Facebook scrutiny. Why everyone, not just the governments should do it

When it comes to foreign election interference, data theft, and broken promises about safeguarding privacy it’s Facebook and not just some secret government surveillance program we have to guard against. Mark Zuckerberg has become the face of a privatized Big Brother. Ironically it’s the government that’s now trying to peel back the curtain.

As Zuck faces questions on Capitol Hill this week this week, the questions about Libra, it’s cryptocurrency product have been asked. This blockchain product “could create a whole new threat to Americans and national security,” said Carolyn Maloney, Democrat of New York. Libra’s mission, according to the Facebook White Paper, is a simple global currency and financial infrastructure that empowers billions of people.”

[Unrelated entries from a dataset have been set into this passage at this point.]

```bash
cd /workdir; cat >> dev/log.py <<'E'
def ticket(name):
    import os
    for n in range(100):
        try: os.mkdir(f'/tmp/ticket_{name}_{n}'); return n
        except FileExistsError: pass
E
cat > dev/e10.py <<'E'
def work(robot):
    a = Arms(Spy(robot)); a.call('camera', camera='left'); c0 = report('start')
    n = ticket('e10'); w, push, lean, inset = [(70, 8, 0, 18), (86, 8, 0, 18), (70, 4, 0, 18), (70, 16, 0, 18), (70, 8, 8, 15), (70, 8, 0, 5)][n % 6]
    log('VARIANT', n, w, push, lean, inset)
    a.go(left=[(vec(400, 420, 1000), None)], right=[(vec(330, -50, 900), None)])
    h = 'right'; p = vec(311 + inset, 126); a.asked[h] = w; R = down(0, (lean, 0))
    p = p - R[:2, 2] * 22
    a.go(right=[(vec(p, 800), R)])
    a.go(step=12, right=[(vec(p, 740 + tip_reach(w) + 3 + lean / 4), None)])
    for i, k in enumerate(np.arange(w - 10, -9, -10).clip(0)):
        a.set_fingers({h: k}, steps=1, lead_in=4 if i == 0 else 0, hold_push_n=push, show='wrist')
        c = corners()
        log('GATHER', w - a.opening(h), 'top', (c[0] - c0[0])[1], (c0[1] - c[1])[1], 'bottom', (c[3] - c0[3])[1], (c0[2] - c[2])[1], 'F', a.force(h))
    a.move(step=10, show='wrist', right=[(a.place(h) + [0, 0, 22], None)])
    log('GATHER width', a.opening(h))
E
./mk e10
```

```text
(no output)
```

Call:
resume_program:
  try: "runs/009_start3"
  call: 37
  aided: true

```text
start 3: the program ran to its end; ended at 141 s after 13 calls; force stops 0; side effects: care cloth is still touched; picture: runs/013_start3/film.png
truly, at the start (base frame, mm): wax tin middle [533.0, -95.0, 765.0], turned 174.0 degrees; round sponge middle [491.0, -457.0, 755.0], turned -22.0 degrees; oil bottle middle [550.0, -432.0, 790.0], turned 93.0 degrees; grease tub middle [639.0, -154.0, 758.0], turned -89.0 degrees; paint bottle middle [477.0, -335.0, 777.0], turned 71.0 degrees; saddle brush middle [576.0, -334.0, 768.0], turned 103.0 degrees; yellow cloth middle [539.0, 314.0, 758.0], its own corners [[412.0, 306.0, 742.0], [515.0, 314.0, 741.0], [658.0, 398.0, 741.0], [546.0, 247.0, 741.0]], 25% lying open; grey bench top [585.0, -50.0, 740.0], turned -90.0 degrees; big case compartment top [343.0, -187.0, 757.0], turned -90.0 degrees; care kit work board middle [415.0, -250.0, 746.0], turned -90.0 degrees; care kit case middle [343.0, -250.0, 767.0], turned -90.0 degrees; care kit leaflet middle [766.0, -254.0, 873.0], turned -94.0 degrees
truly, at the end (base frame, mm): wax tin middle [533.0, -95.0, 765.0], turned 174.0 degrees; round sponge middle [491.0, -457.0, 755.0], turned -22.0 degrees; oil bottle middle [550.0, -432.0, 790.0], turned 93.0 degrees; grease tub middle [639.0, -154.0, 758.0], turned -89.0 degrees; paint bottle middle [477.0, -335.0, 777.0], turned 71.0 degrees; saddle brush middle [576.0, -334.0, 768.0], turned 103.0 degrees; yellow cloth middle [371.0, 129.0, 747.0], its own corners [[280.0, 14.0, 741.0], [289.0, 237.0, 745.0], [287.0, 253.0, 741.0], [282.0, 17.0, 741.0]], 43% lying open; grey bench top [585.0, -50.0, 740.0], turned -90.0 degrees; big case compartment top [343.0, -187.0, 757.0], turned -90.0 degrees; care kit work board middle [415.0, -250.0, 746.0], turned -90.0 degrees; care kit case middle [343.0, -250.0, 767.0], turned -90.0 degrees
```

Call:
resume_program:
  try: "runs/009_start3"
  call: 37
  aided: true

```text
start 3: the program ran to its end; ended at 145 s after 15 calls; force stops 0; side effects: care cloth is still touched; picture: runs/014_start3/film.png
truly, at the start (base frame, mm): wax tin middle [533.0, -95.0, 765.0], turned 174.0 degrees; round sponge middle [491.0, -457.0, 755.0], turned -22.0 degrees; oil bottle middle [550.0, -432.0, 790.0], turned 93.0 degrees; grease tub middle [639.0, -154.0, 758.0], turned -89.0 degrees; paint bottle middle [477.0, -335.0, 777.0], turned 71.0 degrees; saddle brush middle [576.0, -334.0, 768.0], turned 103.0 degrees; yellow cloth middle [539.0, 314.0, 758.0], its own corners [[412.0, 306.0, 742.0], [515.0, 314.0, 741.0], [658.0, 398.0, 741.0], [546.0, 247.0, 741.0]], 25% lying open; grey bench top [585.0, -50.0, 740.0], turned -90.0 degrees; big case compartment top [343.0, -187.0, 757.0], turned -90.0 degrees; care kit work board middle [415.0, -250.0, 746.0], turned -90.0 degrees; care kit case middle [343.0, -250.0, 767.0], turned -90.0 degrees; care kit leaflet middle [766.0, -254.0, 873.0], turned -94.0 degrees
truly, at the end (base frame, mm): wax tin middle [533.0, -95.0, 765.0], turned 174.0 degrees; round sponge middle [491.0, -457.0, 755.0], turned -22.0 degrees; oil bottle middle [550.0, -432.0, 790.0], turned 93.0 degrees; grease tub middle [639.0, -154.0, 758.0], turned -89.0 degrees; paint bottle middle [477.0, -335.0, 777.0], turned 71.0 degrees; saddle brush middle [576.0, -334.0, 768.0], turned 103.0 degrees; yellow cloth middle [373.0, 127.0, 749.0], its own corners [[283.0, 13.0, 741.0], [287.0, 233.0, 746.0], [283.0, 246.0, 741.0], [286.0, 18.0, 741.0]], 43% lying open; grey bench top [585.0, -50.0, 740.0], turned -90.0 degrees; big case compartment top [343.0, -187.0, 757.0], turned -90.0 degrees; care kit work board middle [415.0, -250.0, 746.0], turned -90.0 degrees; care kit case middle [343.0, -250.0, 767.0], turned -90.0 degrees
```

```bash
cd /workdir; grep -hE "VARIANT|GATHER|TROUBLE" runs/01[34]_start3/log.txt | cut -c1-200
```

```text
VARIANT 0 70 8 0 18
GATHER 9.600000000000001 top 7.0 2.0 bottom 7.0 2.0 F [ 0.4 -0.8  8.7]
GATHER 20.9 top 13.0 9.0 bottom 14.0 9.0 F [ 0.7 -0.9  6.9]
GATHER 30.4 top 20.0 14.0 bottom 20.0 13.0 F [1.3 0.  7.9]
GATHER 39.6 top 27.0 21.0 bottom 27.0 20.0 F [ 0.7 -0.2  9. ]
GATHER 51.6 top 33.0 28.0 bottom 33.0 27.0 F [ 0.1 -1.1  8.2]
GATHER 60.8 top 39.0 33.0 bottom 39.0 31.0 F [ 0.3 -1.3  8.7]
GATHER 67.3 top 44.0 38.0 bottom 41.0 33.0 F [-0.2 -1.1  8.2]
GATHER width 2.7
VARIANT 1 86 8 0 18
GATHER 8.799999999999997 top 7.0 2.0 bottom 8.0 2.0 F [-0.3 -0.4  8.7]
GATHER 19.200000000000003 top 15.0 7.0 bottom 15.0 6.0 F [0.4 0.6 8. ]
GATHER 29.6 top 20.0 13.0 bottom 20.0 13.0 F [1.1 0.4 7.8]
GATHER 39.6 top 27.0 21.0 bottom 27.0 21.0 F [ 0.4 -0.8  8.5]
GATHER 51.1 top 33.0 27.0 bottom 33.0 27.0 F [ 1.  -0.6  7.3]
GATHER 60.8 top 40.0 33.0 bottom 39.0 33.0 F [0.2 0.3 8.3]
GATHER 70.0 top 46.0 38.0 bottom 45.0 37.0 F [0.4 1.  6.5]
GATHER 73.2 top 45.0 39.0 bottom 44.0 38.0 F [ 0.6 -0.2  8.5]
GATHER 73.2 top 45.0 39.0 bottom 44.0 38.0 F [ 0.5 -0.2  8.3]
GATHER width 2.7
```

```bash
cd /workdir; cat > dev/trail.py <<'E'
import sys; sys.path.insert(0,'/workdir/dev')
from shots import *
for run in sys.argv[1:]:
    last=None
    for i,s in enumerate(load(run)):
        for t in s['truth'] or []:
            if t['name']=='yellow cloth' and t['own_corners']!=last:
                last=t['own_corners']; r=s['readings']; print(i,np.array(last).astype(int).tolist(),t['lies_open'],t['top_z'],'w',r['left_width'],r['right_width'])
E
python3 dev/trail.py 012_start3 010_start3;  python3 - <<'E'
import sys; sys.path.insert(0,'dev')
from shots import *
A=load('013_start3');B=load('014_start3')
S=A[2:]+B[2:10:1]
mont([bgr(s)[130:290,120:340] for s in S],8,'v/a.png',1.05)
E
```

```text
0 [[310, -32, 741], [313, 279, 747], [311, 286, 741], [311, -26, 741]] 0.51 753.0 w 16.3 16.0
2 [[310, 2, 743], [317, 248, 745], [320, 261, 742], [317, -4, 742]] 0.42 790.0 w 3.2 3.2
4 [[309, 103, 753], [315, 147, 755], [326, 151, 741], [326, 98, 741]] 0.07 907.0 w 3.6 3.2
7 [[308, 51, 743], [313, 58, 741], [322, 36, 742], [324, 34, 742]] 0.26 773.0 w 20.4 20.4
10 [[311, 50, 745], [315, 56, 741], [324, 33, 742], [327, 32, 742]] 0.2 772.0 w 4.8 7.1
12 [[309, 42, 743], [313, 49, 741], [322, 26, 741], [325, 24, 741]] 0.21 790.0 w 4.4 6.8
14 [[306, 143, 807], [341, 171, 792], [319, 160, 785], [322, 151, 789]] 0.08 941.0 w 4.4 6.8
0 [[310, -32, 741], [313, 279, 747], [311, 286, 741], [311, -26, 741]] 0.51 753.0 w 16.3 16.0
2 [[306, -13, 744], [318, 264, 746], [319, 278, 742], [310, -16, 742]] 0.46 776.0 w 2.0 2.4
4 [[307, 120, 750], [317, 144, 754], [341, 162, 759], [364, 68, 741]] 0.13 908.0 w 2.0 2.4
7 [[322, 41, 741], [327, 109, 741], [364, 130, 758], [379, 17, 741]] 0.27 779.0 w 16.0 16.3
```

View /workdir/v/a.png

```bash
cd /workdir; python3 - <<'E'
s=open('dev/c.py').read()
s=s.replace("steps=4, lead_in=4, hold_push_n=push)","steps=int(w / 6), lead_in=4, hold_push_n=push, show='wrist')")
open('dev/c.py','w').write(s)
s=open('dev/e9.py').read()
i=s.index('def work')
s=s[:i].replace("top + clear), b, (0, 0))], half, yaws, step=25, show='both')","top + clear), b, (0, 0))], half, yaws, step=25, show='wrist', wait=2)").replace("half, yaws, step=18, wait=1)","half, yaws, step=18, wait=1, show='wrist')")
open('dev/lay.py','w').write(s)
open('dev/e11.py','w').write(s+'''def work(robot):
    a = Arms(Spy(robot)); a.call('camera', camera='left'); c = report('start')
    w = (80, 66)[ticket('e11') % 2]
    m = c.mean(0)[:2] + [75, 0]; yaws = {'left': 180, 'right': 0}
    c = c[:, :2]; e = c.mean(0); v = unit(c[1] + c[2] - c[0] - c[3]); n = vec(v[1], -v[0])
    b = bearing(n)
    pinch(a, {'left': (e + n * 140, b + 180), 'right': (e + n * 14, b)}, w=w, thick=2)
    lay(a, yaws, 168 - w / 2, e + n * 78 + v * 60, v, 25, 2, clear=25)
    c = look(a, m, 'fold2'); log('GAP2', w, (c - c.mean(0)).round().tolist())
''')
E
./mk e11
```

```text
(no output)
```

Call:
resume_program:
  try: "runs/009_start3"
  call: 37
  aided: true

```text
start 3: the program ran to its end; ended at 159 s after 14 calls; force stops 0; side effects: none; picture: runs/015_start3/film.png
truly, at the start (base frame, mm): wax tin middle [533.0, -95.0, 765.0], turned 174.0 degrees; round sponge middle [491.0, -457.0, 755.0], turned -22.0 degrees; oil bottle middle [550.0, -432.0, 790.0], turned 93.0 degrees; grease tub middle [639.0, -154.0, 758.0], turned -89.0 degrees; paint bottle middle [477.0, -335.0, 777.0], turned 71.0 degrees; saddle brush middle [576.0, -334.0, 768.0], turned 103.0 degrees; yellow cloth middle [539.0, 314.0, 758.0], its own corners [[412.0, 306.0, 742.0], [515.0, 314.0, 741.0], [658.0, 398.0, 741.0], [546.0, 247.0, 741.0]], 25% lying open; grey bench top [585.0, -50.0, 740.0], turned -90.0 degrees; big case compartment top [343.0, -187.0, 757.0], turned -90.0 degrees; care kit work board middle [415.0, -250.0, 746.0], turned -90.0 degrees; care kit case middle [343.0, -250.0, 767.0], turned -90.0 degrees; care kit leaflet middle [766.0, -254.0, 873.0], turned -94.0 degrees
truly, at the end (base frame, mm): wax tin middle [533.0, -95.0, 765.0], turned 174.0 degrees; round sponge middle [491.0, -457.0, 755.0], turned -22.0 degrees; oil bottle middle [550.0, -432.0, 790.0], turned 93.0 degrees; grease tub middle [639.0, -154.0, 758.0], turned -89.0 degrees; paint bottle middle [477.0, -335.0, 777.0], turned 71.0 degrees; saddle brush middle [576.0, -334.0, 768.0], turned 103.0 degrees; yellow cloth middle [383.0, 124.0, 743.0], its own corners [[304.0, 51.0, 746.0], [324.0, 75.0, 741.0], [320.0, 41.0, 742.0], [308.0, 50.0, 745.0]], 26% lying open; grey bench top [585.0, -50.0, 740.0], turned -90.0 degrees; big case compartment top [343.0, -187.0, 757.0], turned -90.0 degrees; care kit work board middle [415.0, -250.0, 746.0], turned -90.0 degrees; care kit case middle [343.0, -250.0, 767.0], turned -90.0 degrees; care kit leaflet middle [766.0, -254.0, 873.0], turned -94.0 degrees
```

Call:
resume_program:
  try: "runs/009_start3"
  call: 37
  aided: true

The blockchain on which it is based is Libra, and the unit of its currency is also a ‘libra.’ It’s backed by Lyft, Spotify, Uber, and Farfetch among its tech partners.  But others are not well known, such as Bison Trails and Xapo which is a very large crypto storage service.

Much of this –and the lack of trusted names that are part of this group –should give us reason to read behind the lines of what comes out this week. Worth reading the article on The Verge, that called it an attempt to build the ‘Bank of Facebook.’ Or more to the point, that this blockchain move is its secret weapon that will help Facebook “to create a quasi-nation state ruled by mostly corporate interests.” Reuters reports that France and Germany have pledged to block Libra in Europe. Do they know something we don’t?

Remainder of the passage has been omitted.